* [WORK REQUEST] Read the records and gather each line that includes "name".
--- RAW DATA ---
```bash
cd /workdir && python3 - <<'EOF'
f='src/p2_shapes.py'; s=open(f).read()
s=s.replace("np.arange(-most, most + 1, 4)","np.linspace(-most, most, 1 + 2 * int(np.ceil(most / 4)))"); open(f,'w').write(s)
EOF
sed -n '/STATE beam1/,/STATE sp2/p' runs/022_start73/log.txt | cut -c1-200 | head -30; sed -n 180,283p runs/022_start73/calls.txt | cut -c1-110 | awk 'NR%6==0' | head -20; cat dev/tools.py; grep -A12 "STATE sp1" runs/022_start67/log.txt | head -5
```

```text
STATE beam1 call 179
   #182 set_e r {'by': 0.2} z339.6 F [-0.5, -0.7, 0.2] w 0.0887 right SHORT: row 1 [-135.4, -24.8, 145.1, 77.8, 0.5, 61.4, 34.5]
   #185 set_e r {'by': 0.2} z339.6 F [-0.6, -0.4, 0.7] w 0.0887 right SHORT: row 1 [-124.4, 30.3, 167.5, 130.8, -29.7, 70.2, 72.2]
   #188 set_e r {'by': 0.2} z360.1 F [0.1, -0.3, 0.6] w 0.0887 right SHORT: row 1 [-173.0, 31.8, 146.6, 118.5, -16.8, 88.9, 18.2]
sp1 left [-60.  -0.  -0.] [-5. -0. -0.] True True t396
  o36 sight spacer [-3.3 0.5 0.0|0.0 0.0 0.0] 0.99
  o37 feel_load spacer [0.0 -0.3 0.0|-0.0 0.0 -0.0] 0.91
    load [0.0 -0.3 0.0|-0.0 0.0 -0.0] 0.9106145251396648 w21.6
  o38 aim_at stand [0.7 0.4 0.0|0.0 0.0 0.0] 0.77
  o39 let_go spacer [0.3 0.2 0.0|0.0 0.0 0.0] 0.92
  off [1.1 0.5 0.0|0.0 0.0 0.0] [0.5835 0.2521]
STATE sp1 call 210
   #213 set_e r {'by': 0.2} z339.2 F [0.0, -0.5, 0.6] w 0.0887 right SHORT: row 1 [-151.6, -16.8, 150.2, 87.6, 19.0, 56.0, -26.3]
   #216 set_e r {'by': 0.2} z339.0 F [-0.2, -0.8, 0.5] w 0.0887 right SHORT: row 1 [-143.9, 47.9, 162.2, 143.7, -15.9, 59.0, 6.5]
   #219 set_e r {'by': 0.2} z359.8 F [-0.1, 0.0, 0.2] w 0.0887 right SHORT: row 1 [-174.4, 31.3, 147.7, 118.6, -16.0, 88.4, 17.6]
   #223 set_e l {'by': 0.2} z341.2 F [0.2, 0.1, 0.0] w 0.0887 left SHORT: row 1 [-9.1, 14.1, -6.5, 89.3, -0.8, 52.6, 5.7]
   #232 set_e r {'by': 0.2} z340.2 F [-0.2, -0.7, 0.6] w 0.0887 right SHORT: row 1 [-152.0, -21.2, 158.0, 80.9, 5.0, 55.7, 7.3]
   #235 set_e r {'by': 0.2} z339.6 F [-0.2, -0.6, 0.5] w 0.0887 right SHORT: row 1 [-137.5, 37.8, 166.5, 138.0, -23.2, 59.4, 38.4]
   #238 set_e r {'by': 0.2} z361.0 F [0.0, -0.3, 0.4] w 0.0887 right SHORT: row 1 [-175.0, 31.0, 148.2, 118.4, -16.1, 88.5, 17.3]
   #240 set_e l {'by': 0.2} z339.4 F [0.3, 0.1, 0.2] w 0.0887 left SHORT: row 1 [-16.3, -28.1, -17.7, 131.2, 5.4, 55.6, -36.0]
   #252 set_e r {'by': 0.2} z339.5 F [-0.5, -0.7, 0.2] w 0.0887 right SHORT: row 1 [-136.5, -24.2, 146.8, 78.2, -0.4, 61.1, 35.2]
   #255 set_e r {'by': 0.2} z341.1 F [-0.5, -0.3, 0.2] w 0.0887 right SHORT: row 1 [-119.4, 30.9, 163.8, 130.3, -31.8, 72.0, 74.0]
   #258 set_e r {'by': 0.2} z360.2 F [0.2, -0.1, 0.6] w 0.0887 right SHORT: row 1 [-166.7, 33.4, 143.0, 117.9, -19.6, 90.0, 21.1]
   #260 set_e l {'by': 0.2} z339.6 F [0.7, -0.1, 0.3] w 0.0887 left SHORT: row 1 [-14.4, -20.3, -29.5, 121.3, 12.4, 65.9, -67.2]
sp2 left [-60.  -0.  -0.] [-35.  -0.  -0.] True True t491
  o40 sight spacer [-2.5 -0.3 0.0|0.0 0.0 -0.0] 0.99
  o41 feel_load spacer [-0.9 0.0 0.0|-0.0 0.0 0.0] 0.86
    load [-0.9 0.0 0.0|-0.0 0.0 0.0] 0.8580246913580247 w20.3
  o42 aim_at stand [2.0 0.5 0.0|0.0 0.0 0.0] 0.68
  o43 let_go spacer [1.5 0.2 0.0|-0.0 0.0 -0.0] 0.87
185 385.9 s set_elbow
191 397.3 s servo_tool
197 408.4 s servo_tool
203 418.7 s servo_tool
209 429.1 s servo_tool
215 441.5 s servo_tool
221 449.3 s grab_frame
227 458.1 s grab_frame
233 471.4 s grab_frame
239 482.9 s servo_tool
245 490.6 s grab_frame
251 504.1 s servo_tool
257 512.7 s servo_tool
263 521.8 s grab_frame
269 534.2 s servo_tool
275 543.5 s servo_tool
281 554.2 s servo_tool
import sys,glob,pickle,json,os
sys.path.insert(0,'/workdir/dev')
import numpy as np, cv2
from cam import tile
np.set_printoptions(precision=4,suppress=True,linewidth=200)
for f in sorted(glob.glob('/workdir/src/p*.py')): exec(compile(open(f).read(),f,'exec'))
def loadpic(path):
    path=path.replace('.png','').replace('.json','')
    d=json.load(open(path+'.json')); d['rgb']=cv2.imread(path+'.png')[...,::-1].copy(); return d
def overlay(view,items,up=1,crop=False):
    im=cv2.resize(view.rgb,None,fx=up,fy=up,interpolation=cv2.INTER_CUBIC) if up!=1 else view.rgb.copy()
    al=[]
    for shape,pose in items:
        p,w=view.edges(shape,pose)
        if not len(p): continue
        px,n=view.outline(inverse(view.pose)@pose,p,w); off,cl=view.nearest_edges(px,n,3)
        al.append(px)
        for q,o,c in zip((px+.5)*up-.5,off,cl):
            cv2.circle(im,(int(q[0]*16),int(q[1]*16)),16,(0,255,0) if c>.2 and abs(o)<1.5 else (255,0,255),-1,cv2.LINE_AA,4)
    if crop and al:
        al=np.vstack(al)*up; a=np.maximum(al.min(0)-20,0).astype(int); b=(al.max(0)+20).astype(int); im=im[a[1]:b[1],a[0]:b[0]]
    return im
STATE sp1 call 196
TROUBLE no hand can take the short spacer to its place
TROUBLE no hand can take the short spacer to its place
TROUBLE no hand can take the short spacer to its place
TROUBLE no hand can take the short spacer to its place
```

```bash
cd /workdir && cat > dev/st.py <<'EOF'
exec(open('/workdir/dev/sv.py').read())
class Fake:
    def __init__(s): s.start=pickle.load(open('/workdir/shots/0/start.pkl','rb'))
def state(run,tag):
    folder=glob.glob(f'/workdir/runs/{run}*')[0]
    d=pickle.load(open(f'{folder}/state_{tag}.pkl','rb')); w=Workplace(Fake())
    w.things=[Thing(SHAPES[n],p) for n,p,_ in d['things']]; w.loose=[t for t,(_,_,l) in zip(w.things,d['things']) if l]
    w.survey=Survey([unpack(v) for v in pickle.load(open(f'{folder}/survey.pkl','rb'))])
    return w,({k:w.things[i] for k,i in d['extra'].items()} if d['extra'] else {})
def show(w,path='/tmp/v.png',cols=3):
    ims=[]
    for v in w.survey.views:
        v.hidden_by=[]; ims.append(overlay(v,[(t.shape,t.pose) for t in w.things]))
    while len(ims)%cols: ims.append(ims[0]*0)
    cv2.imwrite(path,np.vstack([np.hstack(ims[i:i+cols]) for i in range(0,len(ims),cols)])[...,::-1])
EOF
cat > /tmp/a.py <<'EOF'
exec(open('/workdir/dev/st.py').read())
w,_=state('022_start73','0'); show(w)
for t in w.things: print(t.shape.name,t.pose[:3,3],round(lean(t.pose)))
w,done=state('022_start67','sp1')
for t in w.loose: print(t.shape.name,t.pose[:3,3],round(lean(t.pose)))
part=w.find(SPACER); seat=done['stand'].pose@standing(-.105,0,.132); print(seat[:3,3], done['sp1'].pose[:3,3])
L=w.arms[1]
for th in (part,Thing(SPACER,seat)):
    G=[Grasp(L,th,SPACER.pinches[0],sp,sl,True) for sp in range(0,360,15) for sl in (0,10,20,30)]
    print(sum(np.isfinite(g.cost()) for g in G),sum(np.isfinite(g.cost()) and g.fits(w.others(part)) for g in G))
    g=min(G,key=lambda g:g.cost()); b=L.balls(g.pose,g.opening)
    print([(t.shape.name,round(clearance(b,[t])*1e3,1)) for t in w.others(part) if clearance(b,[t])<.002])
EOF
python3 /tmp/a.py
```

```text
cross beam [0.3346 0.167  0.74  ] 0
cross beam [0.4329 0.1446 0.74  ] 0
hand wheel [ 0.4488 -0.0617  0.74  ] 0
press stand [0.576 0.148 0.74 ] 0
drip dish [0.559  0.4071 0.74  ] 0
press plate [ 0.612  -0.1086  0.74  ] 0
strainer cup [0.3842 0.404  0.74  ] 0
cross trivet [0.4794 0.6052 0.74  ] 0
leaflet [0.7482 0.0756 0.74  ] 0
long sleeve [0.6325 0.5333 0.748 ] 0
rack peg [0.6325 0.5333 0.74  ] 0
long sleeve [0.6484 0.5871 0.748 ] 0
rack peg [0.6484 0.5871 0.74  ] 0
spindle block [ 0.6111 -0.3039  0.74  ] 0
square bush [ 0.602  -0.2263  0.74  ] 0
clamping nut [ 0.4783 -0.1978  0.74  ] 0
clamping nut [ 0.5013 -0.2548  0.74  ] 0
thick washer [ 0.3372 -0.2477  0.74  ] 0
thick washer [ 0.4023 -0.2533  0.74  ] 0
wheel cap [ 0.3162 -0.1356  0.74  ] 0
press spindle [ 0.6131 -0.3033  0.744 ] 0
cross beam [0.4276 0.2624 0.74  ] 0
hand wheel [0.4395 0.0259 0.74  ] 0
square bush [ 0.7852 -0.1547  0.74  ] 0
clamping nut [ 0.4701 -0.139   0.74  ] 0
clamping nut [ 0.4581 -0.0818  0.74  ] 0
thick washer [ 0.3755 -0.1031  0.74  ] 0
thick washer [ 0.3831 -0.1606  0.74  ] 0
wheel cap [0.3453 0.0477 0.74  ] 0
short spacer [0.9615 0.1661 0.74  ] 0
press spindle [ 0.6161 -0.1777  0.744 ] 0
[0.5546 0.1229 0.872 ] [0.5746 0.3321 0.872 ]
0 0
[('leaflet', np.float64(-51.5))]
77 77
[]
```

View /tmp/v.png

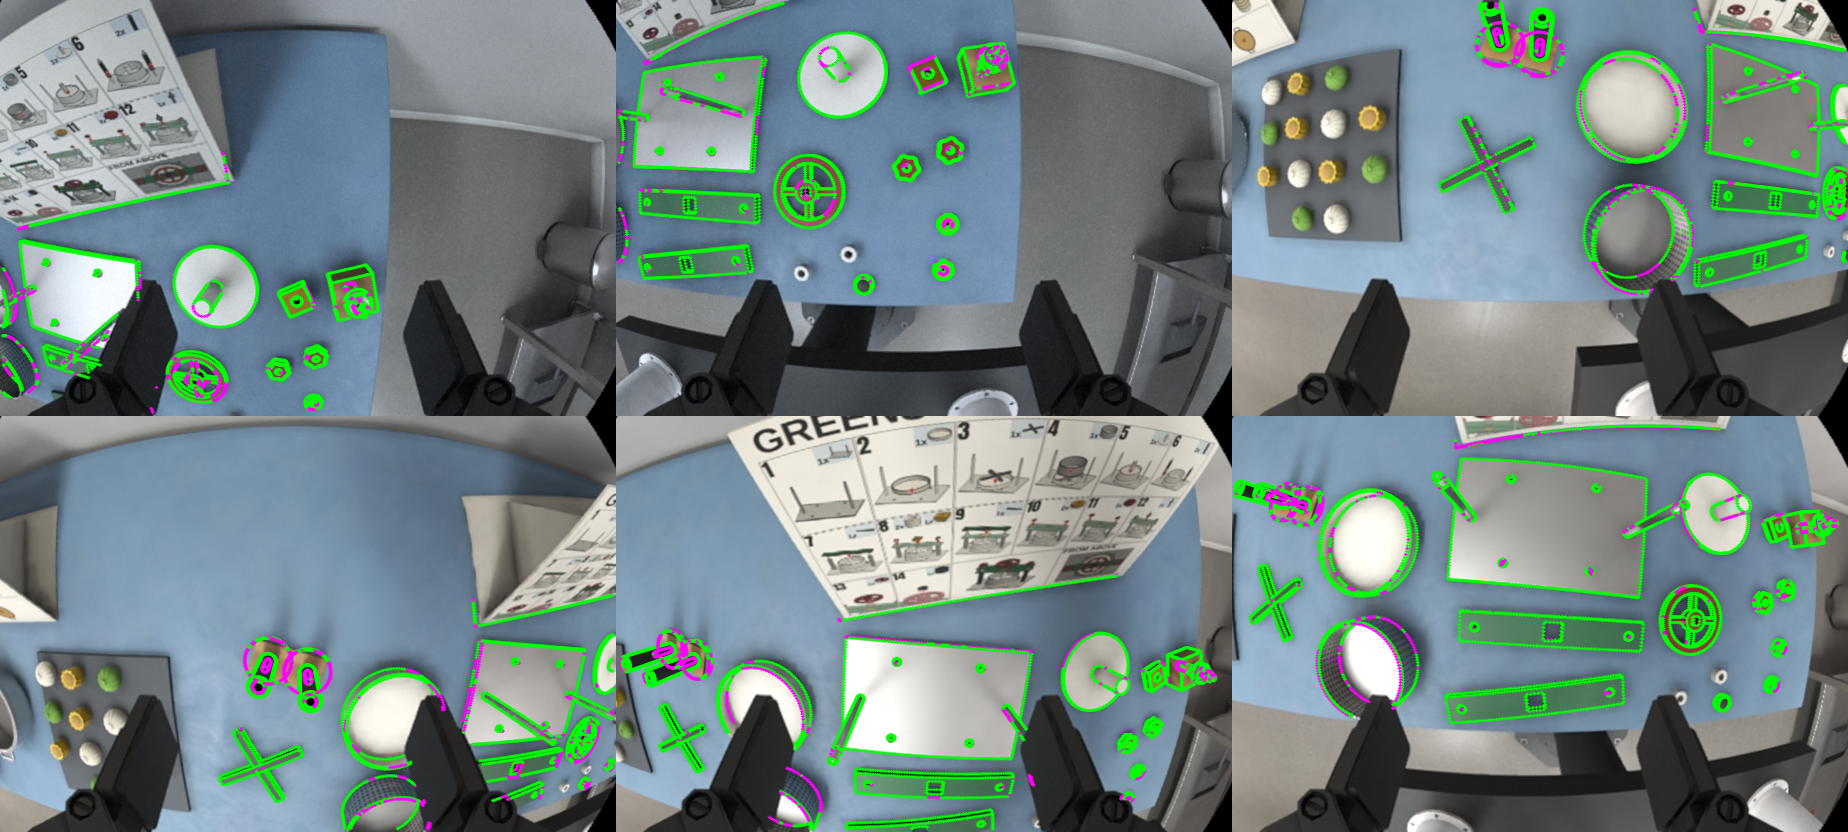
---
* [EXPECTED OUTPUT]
for t in w.things: print(t.shape.name,t.pose[:3,3],round(lean(t.pose)))
for t in w.loose: print(t.shape.name,t.pose[:3,3],round(lean(t.pose)))
    print([(t.shape.name,round(clearance(b,[t])*1e3,1)) for t in w.others(part) if clearance(b,[t])<.002])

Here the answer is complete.